Aşağıdaki hikâyenin 1917 tarihinde Irak topraklarında yapılan Ramada Savaşı sırasında yaşandığı söylenir.

Anlatılanlara göre o savaş sırasında saha keşfi yapan İngiliz General FrederickStanleyMaude, Irak'ta, sayısı oldukça fazla olan koyun sürüsünü merada otlatan bir çobana rastlar ve çevirmen vasıtasıyla çobana bir teklif yapar.

General Stanley çoban için “Eğer sürüdeki köpeğini öldürürse, ona yüz sterlin vereceğim.” der.

Uzun zamandır zor şartlarda yaşayan çoban için büyük paradır bu miktar.

Ancak köpek de çok kıymetlidir. Çobanın tek güvendiği, sürüsünü idare eden, her türlü tehlikeye karşı koruyan, hasta olan koyunun başında bile günlerce aç susuz bekleyen bir varlıktır köpeği.

Ama teklif edilen para, 100 sterlin.

İyi para!              

Bunun üzerine çoban, köpeği yakalayıp, generalin önünde keser.

General bu sefer de çobana der ki: “Eğer köpeğinin derisini yüzersen, yüz sterlin daha veririm.”

Çoban, köpeğinin derisini de yüzer.

General çobana “Köpeği parçalara bölersen, yüz sterlin daha veririm.” der.

 Çoban onu da yapar.

General parayı verip oradan ayrılırken çoban, General'in arkasından seslenerek der ki: “Yüz sterlin daha verirsen, köpeği yerim!”

General başını sallayarak "asla!” der. “Ben sizin değer verdikleriniz hakkındaki karakterinizi öğrenmek istedim. Para için, yoldaşını, yardımcını ve senin için çok kıymet ifade eden köpeğini kestin, yüzdün ve parçaladın. Benim ihtiyaç duyduğum ve öğrenmek istediğim de bu karakterindi” diyerek yanıtlar çobanı.

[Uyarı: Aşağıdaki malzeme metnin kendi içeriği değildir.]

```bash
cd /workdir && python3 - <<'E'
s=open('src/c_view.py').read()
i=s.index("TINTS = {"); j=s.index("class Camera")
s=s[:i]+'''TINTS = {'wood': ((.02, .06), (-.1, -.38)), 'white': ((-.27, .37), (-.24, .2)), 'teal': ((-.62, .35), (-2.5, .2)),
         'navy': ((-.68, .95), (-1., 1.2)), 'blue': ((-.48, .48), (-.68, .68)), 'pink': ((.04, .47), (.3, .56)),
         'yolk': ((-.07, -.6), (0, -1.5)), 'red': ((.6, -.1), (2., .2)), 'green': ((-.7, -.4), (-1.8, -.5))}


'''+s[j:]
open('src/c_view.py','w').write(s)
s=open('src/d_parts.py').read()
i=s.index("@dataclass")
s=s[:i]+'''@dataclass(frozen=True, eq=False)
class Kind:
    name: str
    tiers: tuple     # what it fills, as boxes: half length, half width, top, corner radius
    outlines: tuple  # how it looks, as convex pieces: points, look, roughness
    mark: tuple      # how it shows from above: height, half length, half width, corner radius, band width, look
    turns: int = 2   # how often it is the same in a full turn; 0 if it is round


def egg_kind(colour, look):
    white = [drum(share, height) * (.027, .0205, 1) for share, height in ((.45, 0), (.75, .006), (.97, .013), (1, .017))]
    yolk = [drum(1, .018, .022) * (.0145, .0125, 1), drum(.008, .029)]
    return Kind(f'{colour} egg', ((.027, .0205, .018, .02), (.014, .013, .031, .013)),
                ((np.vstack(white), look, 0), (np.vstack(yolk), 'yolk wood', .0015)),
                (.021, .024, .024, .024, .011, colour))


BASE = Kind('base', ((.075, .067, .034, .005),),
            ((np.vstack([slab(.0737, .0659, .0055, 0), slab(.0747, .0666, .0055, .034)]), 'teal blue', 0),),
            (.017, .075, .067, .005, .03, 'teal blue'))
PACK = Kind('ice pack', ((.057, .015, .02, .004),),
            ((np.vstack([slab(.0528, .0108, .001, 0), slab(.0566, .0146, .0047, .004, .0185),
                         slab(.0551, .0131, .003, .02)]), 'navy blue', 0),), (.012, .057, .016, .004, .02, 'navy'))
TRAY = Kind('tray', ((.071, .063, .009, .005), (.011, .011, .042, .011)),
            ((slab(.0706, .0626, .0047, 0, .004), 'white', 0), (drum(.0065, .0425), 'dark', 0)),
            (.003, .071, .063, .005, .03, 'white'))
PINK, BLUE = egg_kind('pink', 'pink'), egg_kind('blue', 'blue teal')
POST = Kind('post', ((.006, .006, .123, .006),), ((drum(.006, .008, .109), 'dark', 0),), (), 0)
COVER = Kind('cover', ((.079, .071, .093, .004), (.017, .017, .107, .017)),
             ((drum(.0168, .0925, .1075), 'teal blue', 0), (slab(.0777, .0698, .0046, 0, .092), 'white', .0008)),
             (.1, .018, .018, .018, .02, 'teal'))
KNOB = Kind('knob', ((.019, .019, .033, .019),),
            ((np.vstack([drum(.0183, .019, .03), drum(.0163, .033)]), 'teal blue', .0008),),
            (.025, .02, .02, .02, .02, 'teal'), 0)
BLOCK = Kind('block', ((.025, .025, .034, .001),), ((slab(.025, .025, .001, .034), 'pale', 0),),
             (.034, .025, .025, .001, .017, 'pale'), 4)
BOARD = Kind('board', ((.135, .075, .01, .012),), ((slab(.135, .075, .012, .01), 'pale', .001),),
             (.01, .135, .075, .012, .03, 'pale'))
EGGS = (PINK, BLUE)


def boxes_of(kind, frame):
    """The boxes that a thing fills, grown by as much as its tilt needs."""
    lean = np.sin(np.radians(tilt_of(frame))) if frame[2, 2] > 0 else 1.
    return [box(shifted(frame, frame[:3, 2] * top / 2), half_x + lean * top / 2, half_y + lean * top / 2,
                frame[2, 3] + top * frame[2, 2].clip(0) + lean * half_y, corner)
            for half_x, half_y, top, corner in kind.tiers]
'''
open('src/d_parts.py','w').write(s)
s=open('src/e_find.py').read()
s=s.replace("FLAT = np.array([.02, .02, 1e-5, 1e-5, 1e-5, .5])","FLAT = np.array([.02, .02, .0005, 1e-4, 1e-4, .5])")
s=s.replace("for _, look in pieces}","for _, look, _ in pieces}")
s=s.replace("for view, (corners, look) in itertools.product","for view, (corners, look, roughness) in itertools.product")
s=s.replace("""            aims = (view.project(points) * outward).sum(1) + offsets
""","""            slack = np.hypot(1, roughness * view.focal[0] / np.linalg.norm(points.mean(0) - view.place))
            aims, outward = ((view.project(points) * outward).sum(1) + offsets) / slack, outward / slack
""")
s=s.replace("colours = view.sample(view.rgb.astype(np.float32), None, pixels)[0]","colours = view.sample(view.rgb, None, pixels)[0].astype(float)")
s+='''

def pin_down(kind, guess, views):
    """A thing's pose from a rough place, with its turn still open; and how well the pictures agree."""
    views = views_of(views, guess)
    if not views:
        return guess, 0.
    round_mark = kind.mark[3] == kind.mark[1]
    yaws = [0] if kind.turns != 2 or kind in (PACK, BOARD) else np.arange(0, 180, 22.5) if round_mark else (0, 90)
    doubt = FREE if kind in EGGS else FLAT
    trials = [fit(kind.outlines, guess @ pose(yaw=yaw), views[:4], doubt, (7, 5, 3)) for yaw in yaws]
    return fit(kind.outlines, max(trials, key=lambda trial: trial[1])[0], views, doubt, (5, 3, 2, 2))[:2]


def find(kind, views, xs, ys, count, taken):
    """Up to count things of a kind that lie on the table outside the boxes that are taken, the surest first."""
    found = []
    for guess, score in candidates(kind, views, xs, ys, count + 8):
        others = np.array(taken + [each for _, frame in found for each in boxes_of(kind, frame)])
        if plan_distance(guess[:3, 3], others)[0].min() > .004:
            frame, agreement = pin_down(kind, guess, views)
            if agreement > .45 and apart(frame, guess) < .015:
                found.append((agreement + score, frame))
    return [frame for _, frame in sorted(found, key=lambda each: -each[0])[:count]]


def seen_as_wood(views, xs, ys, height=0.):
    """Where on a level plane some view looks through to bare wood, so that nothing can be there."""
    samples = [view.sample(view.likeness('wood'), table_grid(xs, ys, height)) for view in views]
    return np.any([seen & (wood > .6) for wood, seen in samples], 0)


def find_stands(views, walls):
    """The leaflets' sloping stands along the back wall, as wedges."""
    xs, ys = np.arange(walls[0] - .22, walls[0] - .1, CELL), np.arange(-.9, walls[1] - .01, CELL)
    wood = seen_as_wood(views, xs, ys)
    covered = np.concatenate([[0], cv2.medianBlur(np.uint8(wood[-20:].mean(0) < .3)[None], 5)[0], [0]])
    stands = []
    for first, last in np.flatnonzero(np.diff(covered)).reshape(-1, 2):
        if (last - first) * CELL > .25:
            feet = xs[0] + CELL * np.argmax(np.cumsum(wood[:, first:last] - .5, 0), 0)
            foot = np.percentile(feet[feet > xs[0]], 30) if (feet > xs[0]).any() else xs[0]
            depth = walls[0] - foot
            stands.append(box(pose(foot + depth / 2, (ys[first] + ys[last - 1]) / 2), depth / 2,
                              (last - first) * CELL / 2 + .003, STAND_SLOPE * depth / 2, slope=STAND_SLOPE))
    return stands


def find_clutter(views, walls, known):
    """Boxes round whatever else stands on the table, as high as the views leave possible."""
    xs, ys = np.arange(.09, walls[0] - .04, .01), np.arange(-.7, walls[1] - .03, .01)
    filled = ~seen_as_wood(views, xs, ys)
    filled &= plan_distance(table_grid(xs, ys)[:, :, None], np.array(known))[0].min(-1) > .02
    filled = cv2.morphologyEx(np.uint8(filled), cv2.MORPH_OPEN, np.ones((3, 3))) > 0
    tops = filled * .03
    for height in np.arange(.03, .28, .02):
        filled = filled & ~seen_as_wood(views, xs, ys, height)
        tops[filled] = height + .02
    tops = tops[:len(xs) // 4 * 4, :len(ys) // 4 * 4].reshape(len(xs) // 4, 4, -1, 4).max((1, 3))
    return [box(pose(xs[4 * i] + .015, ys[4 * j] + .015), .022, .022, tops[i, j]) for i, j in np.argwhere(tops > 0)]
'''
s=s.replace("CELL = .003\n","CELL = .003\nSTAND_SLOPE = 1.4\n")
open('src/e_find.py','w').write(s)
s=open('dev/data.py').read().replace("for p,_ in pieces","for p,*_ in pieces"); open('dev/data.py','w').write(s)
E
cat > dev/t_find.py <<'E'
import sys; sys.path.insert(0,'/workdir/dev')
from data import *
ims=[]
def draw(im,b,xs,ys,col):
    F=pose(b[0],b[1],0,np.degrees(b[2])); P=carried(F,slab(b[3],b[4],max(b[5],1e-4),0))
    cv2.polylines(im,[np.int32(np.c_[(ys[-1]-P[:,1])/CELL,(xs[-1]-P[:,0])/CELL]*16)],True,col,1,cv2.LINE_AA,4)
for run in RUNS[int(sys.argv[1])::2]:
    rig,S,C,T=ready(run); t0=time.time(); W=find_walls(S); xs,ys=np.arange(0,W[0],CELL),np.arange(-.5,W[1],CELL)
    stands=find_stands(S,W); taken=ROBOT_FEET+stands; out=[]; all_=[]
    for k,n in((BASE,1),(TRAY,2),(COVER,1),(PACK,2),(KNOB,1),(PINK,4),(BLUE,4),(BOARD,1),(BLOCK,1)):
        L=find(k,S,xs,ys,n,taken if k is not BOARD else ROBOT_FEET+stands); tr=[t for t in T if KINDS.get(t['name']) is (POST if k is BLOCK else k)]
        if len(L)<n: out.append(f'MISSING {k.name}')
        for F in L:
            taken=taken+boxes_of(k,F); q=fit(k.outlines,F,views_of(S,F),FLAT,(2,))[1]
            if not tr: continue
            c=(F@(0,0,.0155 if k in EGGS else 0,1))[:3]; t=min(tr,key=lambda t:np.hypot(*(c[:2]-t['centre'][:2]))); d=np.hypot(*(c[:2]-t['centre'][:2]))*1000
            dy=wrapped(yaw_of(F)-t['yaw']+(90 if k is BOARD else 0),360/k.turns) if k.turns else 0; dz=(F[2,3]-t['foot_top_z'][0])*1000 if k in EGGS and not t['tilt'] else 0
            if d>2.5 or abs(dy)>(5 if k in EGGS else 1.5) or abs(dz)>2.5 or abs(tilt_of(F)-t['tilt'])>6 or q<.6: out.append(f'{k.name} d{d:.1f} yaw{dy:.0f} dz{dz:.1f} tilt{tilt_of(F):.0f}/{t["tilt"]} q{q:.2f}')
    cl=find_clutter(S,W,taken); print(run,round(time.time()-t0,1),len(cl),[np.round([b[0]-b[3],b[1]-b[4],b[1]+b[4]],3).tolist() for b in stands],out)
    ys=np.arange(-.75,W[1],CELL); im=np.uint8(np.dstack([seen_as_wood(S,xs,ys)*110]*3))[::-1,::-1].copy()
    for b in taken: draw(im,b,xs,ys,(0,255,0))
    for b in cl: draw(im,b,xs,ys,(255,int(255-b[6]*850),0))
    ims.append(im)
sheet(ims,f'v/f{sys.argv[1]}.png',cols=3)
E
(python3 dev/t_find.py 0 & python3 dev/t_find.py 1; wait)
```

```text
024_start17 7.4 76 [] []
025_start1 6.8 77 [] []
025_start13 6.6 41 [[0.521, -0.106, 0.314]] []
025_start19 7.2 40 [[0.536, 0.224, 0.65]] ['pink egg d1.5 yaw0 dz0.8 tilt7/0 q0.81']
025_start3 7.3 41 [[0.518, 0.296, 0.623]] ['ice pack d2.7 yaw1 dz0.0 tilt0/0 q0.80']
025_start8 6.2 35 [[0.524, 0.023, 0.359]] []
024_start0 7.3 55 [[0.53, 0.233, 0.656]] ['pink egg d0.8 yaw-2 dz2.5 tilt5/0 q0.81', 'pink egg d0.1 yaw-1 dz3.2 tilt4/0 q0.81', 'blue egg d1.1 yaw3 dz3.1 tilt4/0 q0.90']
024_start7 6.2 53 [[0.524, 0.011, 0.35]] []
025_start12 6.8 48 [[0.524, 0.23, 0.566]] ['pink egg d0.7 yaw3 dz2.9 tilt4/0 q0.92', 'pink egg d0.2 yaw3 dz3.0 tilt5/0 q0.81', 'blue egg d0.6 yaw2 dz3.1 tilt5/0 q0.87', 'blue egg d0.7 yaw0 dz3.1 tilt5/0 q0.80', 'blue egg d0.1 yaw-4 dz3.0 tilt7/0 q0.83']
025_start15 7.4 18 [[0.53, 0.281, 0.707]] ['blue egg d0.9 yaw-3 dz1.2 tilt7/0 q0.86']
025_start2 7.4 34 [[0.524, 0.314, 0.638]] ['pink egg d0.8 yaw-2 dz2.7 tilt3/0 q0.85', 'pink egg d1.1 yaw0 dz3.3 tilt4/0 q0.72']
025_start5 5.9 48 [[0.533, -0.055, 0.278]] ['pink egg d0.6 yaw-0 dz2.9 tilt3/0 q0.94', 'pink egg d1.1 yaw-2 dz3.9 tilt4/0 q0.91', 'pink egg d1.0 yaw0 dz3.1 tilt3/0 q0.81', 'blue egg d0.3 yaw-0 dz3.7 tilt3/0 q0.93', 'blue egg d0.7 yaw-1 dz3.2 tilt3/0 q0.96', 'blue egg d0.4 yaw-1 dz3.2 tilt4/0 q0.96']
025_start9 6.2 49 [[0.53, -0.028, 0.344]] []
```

General bu deneyimden sonra yanındakilere dönerek der ki:"Bu karakterde fazla insan olduğu müddetçe korkmayın!

Kapitalizm’in her tarafımızı sardı ve ekonomik krizin belimizi büktüğü şu zamanda, nedense birden bu hikayegeldi aklıma.

Hani insanız ya, beşleriz yani!

Elbette burası dünya ve ihtiyaçlarımız oluyor.

Bu ihtiyaçları karşılamak için de maddiyat lazım.

Yani para lazım!

Ancak para her şey değildir, olamaz!

Paranın her şey olduğuna ve her kapıyı açtığına inananların sonu hüsrandır.

İnsanlığını para ile değiştirenlerin sonu zillettir.

Para bizim kutsalımız olamaz.

Olmazsa olmazımız, hiç olamaz.

Para bizim için bir amaç da olamaz.

Para sadece bir araçtır.

Paraya bakışımız, yaklaşımımız ve ilişkimiz böyle olmak zorundadır.

Aksi halde o hikâyede anlatılan çoban ile bir farkımız olmaz.